Take for instance, Alfred Hitchcock. Perhaps the first director I ever paid close attention to. As a child, I was amazed by North by Northwest. What a wonderful adventure that film is, a boy’s movie. It is sensational, cinema at its most fun.

As a teenager, I paid more attention to Rear Window. I began to see the master behind the camera and this brilliant experiment enthralled me. Years later, breaching adulthood, I found affection and respect for the film that had alluded me: Vertigo. Now this movie was at the forefront of my mind. The mood, the themes suddenly made sense. The darkness was so alluring and had surpassed the lighter Hitchcock films.

It was less than a year ago that I revisited Notorious. This movie had also escaped my affection upon first (and second viewing). But at twenty-five years of age, I was ready for it. I never knew Hitchcock could be so romantic. Cary Grant’s character was the kind of hero I could now relate to: bitter, mean, daring, brave. Notorious now means Hitchcock to me.

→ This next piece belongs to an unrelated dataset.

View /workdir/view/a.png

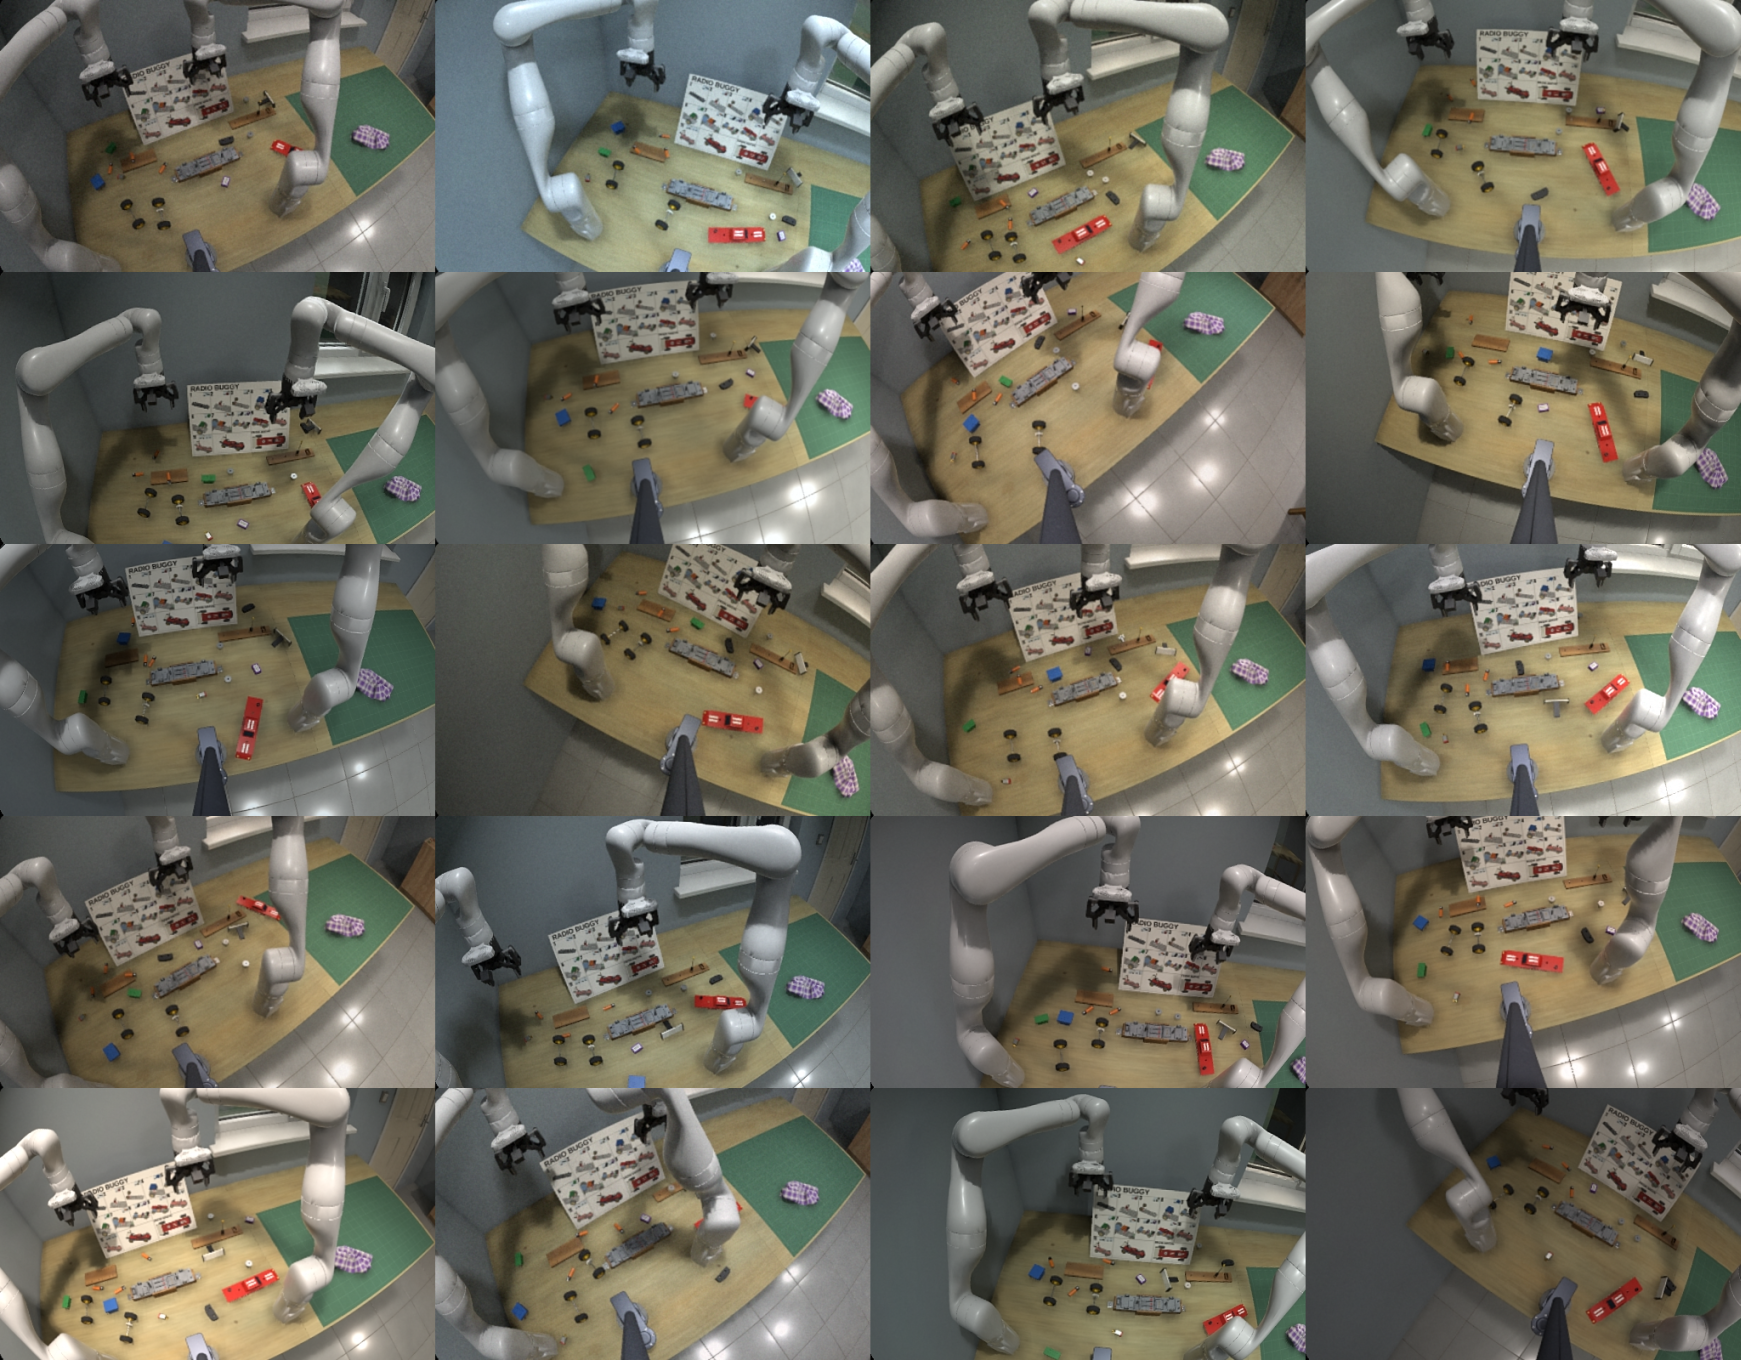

I have grown up with other directors too. John Ford struck me first at the age of thirteen with How Green was my Valley. Still to this day, I attest to the wonder of this film and it’s place (regardless of its reputation for stealing the oscar from Citizen Kane) as one of the great masterpieces of cinema. But the Ford film that lingers with me at present is My Darling Clementine. When I first saw it, I shrugged at the simplicity that I now admire so much. There is so much in so little and I’m old enough to see it.

Woody Allen: from Love and Death to Crimes and Misdemeanors to The Purple Rose of Cairo.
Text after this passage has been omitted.